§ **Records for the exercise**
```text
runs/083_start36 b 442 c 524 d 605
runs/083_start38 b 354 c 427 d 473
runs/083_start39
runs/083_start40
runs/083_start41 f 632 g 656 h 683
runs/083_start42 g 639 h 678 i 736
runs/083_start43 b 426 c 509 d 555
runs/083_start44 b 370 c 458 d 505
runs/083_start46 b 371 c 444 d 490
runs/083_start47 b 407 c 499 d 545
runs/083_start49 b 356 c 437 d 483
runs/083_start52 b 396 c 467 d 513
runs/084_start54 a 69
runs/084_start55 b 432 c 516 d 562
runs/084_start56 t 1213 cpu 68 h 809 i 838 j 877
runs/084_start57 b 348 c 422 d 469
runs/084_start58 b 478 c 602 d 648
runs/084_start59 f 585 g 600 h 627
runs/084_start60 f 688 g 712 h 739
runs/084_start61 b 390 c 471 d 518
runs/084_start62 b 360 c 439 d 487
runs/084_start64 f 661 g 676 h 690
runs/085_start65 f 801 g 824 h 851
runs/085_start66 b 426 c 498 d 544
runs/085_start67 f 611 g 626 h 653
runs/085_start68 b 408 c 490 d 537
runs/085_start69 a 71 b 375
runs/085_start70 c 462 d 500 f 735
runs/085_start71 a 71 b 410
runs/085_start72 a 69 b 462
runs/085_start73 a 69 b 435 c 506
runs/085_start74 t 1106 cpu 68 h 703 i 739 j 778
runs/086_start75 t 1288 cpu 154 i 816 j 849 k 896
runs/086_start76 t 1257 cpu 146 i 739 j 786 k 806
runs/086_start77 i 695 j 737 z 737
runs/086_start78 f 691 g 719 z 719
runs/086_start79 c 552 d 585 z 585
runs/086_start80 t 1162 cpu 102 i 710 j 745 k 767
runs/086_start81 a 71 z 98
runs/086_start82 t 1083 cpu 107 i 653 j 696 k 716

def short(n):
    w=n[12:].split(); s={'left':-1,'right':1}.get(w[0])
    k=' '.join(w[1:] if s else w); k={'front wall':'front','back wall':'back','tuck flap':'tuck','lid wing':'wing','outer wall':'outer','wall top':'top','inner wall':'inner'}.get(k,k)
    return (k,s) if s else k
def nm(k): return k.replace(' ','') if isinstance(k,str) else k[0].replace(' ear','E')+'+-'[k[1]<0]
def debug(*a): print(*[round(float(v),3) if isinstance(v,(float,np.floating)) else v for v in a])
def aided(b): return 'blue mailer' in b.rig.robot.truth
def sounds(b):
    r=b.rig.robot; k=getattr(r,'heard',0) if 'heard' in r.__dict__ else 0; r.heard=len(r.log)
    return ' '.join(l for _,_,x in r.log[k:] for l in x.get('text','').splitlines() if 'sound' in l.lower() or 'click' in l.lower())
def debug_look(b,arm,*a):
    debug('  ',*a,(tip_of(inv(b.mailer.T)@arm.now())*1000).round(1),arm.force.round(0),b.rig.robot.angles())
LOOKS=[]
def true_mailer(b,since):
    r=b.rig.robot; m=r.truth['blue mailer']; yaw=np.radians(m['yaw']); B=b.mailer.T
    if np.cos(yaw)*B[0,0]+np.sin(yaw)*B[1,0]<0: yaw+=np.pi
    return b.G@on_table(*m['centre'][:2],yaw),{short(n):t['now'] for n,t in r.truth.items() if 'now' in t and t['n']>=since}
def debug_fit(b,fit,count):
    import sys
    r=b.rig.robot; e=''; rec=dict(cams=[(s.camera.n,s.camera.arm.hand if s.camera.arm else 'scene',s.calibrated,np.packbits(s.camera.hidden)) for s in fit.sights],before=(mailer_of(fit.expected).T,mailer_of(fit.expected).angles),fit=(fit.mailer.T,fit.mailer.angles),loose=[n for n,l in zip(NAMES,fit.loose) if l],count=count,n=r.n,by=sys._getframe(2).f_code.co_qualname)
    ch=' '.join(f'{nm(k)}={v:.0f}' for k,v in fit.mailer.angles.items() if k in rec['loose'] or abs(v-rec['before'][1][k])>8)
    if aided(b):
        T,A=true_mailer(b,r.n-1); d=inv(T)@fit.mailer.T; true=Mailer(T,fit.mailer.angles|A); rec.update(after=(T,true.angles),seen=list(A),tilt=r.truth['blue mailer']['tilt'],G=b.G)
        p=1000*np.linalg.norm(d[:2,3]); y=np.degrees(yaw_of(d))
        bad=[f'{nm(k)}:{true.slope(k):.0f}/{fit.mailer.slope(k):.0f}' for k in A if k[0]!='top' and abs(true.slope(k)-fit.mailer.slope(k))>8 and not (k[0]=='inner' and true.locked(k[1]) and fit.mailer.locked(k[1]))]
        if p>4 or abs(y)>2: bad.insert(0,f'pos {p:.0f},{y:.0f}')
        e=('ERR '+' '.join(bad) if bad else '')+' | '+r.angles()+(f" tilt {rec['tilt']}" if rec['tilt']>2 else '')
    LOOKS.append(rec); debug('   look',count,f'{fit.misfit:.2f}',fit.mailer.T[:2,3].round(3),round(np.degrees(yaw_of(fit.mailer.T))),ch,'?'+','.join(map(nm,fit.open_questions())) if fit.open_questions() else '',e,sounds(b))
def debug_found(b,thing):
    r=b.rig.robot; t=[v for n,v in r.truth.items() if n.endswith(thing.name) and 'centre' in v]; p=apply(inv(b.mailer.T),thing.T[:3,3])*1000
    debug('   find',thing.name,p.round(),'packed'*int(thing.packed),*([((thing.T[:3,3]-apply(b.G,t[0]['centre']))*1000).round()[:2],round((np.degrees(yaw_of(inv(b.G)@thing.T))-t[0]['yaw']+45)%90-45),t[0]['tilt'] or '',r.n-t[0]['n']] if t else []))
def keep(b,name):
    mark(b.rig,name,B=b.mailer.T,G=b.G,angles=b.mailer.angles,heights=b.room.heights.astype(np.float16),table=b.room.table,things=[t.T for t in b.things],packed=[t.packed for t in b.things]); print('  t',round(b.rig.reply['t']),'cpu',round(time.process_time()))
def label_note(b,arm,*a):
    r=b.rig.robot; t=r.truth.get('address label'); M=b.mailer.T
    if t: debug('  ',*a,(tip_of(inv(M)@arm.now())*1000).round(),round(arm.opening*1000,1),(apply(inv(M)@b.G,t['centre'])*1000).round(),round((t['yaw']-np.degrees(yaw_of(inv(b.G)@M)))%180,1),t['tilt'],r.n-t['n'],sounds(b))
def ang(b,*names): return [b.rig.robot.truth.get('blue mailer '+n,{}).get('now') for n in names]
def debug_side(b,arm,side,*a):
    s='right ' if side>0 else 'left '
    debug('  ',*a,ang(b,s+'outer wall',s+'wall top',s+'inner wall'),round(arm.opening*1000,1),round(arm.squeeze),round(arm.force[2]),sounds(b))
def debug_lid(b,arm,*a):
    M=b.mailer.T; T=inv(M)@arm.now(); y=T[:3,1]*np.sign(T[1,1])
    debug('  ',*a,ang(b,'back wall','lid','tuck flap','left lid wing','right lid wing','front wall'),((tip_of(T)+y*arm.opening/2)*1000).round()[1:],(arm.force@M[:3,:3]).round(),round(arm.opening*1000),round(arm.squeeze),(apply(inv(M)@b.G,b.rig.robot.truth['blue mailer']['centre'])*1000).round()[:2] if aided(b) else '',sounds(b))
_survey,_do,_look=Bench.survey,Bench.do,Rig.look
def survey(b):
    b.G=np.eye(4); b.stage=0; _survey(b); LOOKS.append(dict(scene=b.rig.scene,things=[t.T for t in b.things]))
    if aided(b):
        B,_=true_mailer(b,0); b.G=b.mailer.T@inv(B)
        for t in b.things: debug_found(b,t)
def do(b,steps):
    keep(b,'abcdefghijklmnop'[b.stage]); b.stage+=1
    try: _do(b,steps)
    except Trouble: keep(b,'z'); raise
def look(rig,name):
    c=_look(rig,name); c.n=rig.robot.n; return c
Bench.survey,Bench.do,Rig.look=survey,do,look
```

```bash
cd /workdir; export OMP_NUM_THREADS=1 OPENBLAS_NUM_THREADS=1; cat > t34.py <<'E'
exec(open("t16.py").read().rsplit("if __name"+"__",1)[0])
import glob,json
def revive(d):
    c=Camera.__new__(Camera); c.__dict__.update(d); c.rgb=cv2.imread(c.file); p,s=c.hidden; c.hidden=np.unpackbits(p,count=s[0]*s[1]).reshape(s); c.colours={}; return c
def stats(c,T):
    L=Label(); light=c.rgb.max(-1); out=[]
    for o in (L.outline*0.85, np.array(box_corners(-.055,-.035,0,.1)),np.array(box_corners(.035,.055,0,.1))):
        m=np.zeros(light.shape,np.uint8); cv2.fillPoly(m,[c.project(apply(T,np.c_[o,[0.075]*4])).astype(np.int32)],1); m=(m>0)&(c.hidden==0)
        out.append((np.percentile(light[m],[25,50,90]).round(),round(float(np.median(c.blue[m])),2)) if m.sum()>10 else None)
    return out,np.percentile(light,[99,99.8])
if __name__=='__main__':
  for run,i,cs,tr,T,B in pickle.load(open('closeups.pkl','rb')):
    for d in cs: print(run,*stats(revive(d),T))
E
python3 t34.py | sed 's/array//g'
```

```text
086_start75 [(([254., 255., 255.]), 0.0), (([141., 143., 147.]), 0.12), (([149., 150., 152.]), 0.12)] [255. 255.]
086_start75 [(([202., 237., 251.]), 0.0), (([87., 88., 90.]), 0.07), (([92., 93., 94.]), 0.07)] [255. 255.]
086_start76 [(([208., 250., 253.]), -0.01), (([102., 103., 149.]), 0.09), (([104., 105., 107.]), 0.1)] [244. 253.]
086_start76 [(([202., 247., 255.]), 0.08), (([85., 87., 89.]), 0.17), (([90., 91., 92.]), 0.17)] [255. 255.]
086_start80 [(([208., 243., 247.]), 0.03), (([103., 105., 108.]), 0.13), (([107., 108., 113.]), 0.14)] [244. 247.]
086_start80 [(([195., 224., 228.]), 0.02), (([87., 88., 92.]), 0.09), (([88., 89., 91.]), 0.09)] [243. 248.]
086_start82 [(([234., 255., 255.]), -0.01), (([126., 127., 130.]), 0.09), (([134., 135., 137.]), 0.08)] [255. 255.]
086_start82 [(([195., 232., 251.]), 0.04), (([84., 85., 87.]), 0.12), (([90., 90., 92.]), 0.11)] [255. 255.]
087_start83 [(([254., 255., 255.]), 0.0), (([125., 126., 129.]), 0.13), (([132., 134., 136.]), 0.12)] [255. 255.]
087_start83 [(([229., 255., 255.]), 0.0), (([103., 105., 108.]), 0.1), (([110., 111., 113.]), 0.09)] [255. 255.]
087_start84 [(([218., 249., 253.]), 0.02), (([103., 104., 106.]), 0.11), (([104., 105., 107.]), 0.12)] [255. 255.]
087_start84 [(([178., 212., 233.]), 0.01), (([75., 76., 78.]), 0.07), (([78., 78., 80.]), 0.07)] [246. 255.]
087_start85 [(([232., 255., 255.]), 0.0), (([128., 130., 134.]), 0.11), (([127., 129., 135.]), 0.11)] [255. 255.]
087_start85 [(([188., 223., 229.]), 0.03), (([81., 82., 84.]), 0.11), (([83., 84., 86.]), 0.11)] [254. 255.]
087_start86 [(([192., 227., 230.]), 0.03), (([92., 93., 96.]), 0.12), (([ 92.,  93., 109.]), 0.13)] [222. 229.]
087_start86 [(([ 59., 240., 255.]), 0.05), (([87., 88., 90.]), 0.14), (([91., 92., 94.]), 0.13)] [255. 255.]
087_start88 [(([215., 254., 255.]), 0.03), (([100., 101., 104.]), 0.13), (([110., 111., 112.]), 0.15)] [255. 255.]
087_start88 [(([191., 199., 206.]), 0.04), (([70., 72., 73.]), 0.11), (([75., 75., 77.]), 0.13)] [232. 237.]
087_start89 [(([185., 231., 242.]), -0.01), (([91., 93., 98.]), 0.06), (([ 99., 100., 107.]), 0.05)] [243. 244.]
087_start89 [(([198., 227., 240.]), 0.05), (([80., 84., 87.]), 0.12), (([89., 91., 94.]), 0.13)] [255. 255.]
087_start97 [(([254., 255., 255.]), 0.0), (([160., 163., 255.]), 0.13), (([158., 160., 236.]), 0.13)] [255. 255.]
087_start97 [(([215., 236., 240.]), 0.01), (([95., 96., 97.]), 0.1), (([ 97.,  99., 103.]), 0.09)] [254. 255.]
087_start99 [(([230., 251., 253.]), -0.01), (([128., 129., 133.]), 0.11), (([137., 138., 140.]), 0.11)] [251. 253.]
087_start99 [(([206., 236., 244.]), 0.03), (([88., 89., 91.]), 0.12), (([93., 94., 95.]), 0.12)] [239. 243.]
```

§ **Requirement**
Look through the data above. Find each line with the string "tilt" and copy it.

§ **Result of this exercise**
        T,A=true_mailer(b,r.n-1); d=inv(T)@fit.mailer.T; true=Mailer(T,fit.mailer.angles|A); rec.update(after=(T,true.angles),seen=list(A),tilt=r.truth['blue mailer']['tilt'],G=b.G)
        e=('ERR '+' '.join(bad) if bad else '')+' | '+r.angles()+(f" tilt {rec['tilt']}" if rec['tilt']>2 else '')
    debug('   find',thing.name,p.round(),'packed'*int(thing.packed),*([((thing.T[:3,3]-apply(b.G,t[0]['centre']))*1000).round()[:2],round((np.degrees(yaw_of(inv(b.G)@thing.T))-t[0]['yaw']+45)%90-45),t[0]['tilt'] or '',r.n-t[0]['n']] if t else []))
    if t: debug('  ',*a,(tip_of(inv(M)@arm.now())*1000).round(),round(arm.opening*1000,1),(apply(inv(M)@b.G,t['centre'])*1000).round(),round((t['yaw']-np.degrees(yaw_of(inv(b.G)@M)))%180,1),t['tilt'],r.n-t['n'],sounds(b))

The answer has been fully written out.